First And Last it should be said that Harold Miller's Race Conflict In New Zealand is a very good book indeed, within its limitations. But those limitations are none the less severe for being at least partly self-imposed.

Mr. Miller, according to the dust cover of Race Conflict, believes with von Ranke that it is the historian's task to describe, not to sit in Judgment, not to foretell the future. Whatever his task may be—and these suggestions can hardly be said to exhaust the possibilities—it is clear that Mr. Miller's limitation is partly due to the determination he declares, or allows to be declared on his behalf, "to keep fact and comment separate and easily distinguishable." The fact of the matter is that Race Conflict remains a description and not an interpretation, and is the less valuable for that.

Certainly it is a vivid description: the indignities and injustices which thoughtless or calculating men inflicted on the Maorl, the dignity and moderation with which some of the Maorl leaders responded, are captured with deft strokes and amount to a formidable indictment.
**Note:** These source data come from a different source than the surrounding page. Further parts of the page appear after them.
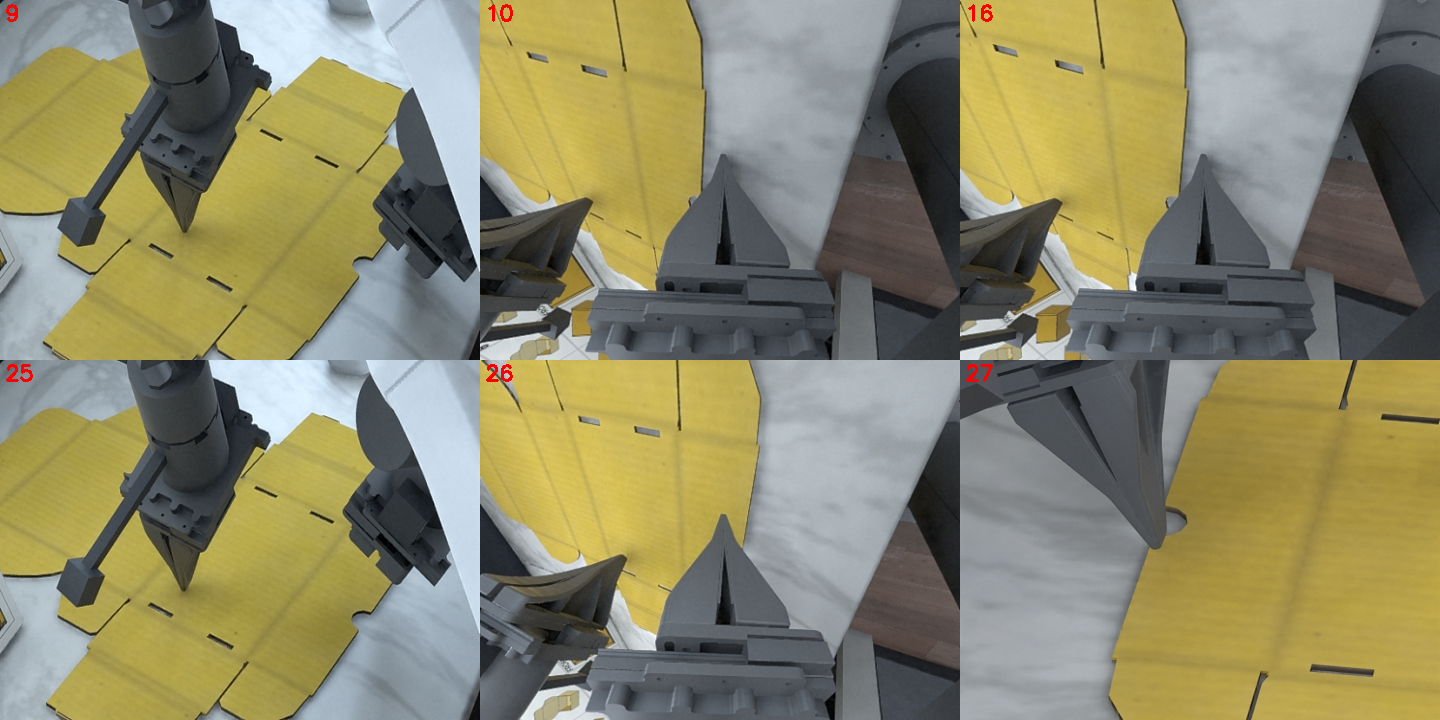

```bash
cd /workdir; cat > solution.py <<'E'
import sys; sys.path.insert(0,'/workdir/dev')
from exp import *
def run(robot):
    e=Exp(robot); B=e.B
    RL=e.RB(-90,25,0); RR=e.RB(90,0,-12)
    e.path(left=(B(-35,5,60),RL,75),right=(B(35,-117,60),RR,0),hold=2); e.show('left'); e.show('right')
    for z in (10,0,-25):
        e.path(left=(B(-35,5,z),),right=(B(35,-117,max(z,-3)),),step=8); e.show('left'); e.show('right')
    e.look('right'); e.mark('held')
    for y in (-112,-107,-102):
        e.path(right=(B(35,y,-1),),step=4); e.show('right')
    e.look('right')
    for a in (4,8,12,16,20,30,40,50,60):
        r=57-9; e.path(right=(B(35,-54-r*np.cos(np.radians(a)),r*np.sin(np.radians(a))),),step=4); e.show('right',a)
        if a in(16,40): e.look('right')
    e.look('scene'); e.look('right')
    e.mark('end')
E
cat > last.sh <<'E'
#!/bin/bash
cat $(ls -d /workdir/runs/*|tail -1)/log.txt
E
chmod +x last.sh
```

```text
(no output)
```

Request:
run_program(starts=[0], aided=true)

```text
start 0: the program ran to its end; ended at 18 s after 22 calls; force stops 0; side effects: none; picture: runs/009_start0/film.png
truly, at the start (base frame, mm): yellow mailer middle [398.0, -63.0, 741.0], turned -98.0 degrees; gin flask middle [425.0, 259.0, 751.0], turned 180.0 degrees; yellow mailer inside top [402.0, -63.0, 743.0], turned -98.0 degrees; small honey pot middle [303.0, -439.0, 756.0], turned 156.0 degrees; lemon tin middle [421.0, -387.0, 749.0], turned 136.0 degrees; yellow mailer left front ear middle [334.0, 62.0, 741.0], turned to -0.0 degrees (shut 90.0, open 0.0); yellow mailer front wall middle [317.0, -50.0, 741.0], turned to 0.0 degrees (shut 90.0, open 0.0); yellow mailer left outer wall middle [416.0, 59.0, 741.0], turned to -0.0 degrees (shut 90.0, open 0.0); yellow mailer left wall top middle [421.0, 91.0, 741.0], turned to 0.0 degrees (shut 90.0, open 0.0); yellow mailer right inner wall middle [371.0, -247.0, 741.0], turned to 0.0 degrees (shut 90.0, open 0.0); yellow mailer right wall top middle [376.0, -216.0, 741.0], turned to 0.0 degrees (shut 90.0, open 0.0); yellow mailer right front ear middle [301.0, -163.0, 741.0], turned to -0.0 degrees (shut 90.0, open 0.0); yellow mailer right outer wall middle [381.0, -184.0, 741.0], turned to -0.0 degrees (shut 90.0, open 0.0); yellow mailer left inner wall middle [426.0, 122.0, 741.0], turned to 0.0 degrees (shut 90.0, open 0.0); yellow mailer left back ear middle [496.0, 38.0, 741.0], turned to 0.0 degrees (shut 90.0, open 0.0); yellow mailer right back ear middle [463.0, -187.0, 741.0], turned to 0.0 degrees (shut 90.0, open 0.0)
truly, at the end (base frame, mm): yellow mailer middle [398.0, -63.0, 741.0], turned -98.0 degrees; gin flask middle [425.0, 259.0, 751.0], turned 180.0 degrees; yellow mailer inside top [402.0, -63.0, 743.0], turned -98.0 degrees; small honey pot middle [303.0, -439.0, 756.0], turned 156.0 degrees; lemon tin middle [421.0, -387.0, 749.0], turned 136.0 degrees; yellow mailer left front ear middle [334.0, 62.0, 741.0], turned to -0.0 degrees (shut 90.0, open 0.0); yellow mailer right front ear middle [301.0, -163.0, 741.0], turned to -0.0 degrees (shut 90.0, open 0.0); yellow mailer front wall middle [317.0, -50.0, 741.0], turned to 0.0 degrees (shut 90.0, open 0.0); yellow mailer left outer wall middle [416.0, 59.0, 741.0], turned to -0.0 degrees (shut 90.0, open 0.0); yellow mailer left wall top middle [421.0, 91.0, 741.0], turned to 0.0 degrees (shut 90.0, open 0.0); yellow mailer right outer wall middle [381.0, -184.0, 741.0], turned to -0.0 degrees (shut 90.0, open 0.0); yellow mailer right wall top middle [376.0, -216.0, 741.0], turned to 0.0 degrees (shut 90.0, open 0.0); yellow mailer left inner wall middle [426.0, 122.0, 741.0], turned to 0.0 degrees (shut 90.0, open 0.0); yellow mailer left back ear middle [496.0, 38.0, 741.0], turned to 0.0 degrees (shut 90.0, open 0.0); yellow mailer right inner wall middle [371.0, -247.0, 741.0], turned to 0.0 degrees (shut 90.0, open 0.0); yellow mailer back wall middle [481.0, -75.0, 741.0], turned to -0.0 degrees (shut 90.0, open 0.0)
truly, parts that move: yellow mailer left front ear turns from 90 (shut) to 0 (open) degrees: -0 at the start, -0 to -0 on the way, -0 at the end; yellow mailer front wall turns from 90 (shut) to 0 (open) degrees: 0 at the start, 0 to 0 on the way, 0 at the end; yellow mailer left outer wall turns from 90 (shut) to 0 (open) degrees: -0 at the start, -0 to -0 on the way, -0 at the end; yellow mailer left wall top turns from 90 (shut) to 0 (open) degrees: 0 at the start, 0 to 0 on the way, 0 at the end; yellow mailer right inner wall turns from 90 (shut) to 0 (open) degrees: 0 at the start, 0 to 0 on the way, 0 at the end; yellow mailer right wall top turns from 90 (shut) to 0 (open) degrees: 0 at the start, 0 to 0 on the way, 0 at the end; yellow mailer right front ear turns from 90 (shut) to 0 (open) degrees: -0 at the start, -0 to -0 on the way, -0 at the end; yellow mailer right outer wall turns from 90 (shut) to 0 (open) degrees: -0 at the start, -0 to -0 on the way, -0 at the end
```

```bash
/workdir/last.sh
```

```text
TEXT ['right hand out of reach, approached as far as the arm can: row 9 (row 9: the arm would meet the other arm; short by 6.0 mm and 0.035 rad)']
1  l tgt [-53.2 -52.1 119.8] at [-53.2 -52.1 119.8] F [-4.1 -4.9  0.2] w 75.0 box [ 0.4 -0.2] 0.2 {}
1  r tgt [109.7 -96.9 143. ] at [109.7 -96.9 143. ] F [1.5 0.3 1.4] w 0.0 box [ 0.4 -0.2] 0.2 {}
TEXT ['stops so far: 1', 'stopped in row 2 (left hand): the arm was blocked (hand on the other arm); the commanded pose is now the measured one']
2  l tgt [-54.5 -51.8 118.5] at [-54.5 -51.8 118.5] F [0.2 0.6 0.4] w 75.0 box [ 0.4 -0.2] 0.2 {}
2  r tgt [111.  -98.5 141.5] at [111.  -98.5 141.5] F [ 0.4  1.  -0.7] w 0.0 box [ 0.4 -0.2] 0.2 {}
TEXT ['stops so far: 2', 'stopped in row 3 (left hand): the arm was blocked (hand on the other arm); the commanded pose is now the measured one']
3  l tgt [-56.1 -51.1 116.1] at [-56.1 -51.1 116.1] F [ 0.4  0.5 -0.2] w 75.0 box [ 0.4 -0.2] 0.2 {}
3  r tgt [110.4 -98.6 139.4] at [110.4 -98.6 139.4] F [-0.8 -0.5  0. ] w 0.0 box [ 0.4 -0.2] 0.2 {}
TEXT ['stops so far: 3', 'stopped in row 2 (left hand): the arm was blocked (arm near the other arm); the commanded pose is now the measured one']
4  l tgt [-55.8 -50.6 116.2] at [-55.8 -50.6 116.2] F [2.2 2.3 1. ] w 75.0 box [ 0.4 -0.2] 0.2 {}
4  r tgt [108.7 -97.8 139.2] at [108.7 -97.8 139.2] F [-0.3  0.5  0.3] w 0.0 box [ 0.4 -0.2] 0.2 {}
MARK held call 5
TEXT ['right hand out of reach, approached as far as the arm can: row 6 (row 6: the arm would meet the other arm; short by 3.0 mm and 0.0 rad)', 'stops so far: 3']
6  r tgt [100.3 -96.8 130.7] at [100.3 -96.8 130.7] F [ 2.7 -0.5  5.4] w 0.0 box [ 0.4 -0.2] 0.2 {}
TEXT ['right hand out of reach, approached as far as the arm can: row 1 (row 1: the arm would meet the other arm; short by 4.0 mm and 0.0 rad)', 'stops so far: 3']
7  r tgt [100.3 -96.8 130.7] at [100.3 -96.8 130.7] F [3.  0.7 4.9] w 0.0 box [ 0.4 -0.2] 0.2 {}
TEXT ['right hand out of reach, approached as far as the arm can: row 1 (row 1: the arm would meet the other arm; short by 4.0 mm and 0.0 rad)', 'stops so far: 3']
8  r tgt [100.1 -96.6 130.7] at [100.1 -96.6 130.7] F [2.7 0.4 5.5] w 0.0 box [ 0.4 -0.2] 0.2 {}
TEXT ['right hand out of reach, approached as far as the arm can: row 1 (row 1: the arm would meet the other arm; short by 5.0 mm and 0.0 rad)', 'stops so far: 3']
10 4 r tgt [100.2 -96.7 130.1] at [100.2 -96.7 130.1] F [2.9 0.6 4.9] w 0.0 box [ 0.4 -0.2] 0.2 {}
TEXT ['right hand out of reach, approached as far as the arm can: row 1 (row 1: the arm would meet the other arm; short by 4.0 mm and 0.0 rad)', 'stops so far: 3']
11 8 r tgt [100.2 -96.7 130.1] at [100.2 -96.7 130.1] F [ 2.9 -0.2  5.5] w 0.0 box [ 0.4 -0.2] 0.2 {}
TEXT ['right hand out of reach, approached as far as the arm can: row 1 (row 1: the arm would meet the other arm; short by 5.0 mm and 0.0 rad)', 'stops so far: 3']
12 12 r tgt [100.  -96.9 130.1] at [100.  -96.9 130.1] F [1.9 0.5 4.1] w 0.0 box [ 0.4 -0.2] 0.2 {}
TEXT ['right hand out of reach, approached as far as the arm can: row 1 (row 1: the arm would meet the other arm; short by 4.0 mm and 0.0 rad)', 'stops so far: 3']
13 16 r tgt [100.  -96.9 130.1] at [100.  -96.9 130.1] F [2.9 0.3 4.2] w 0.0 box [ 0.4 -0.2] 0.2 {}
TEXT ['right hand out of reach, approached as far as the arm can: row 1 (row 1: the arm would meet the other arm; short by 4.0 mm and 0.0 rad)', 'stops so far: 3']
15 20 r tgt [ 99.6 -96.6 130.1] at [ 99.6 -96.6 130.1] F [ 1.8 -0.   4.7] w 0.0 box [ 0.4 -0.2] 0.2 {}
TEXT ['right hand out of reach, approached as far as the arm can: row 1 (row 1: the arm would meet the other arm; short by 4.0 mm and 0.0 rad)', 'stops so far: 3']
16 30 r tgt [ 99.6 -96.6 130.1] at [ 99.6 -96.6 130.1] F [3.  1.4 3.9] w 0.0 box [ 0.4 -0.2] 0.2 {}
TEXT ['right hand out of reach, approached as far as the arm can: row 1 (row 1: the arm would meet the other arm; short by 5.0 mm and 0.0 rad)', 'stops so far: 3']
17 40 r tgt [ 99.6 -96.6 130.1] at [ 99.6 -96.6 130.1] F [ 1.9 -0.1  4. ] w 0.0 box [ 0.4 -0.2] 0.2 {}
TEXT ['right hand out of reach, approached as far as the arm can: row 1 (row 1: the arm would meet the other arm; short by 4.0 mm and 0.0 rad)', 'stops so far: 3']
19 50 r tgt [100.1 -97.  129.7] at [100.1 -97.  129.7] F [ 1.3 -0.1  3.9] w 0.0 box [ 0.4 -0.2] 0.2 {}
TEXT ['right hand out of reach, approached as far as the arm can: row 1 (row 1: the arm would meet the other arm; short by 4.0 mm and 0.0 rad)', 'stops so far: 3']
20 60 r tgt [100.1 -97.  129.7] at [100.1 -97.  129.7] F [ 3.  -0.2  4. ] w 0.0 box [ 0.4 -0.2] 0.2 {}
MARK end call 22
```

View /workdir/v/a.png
Mr. Miller writes lucid and forceful prose, and has an uncanny ability to reflect the movement and the tensions of the action he describes.

But we do not gain from Race Conflict any wider or more profound understanding of what happened or the reason it did so. We do not gain a richer apprehension of the nature of the conflict—or indeed of how far and in what way it was a conflict of races. We gain practical insights into the character of only the most important actors: the generality of support is not examined in any satisfactory way.

It is always clear that Mr. Miller's sympathies lie on the whole with the Maori; but there is no very convincing reason to suppose that he has presented the full story. For the historian is forced to select, and selection implies interpretation. In a sense, Mr. Miller's determination to separate fact and comment inevitably means a falsification, in the discrepancy between what he must do and what he claims and seems to be doing. The result is not that we gain a clearer understanding because the facts are unvarnished, but that we are the less willing to accept Mr. Miller's point of view—the more suspicious of it—because he has not explicitly marshalled his facts to convince us. If Mr. Miller has devoted 30 years to this work, they have enabled him to describe much, but to elucidate little.

There may be circumstances in which our knowledge is so limited, or the occurrences so transparent, that description alone would prove an immense addition to scholarship. But there are vast areas, of which the Maori wars are one, where the facts are substantially known, but the motivation and implications are not understood in depth. Mr. Miller's book, for all its virtues, does not help that understanding—his occasional interpretive asides do not in themselves add up to any sort of consistent commentary of the kind we need.

We have in Mr. Miller's work a pleasing and intelligent account of important events from one point of view. In future those wanting a readable and fairly full Introduction to the subject, will need to look little further than Race Conflict. But those who wish to understand more, will have to seek out a different sort of study.

Race Conflict In New Zealand, by Harold Miller, published by Blackwood and Janet Paul, Auckland, 1966. Reviewed by P. G. Robb.